Ellen clapped her hands over her ears, as if a voice were actually speaking to her. She knew what was coming.

—then you can't reach your
key,
either. The tone was simply unbearably smug and self-satisfied.

Somebody will come along.
They
would. Richard Jury said he would come along and take her home. Ha ha ha.

Feeling extremely pleased she'd outwitted herself, she was about to sit down again when she heard the footsteps coming down the hall.

I told you, didn't I? she said to Dedicated Self. And then felt depressed, for she didn't really like winning these arguments with herself.

Well, he'd just have to sit around and wait.

She looked up at the knock on the door frame (the door having been left open) and the simultaneous greeting.

“Hullo.”

Ellen frowned. What was Alan Loser doing up here?

What he was doing, she realized in the next second, was holding a gun in his hand. It appeared to be pointed at her.

“I think you have some papers here that belonged to Beverly Brown.” He smiled engagingly as if for all the world he hadn't actually snicked the safety back on that gun.

At least that's what she thought that tiny, alien sound had been. She stared at the gun and at Alan, open-mouthed. Horrified, she froze.

That is, one part of her froze. Dedicated Self whispered, Now, how the hell long is
this
going to take?

Ellen opened her mouth; nothing came out. Finally she said, “What about her? What're you doing?” She backed up and the chain dragged.

Alan hadn't noticed the chain until now. He actually put his head back and laughed. “The writer at work?”

Drawing herself up, still enough herself to be defensive, she said the usual thing. “It's a scene in my book. I'm acting out. I do it a lot. Please put that gun down.” And a thought glimmered in her mind. “I'm not going anywhere,
obviously
.” She tried to make it sound snotty, as if he were truly stupid.

He laughed again, lowered the gun. “No, I don't suppose you are. But that's not precisely the point, in the end.”
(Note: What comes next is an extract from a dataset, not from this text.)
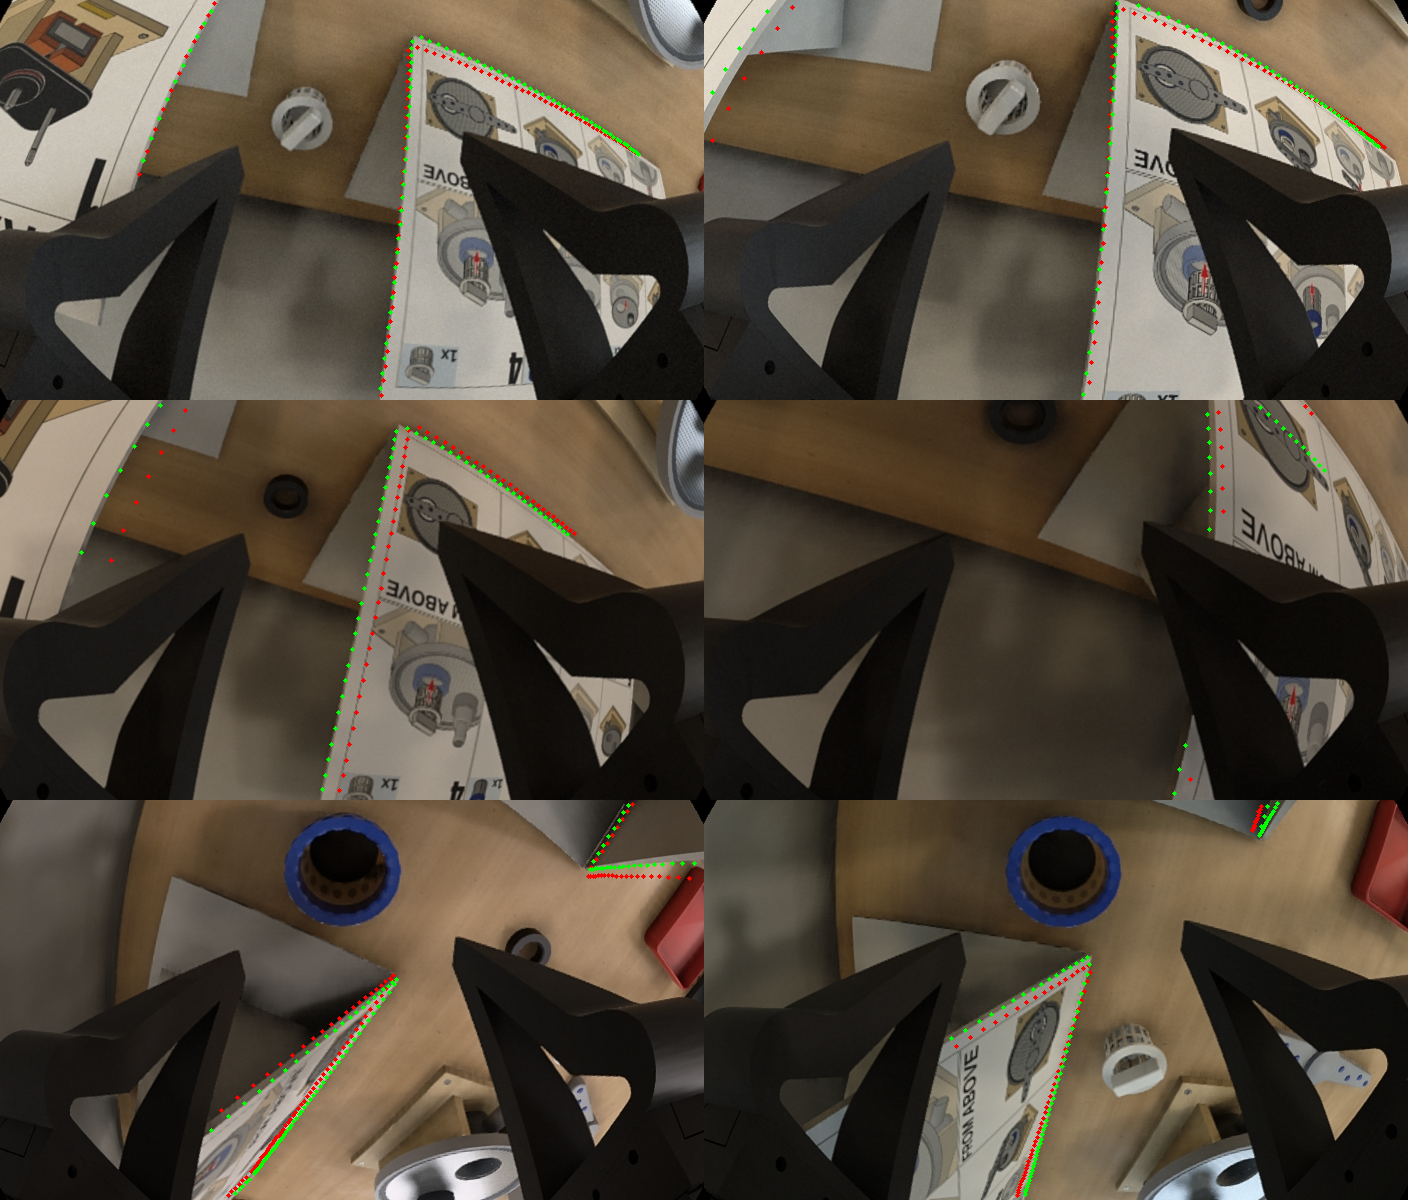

Her momentary relief vanished. In the end? What end? Whose? She swallowed and then asked, trying to sound as argumentative as possible, “What in hell do you want?”

“For starters, I want whatever Beverly Brown gave you.”

“The
Poe
manuscript? But it's a—” Should she tell him it was a forgery? “—questionable. No one knows whether it's even authentic yet.” She started backing towards the window, checking the time. Jesus.

“The manuscript. Of course it's not authentic. One of Beverly's little jokes.”

Some joke! “You
knew
it was a fake?”

“Certainly I knew. Beverly and I were—well, at least before Patrick came along. I want whatever else she gave you.”

Three minutes.

Ellen's glance flicked from the clock to the bottom drawer of the filing cabinet. “Down there.”

“Bottom drawer?”

“It's locked.” She dragged the little key from the rear pocket of her jeans. Tossed it to him.

Alan nodded towards the chain. “It won't reach, will it?” Holding the gun, muzzle towards the ceiling, he walked over to her. He yanked on the chain, measured the length with his eyes and smiled. “Cooperative of you to chain yourself to the desk like this.” Then he moved back to the filing cabinet, knelt and put the gun on the floor as he fiddled the key into the lock.

Two minutes ten seconds
.

Ellen stared up at the clock.

She had backed nearly to the window. Keeping her tone idiotically conversational, she asked, first clearing her throat to get the words out:
“What are you looking for?” Her eye was on the gun, right there by his foot. Within his reach, not hers.

“Beverly's notes.” He looked up and smiled brightly. “And a birth certificate.”

One minute fifty seconds
.

“Proof you were born?”

He stared. “Gallows humor? I must say, you have more guts than Beverly did.”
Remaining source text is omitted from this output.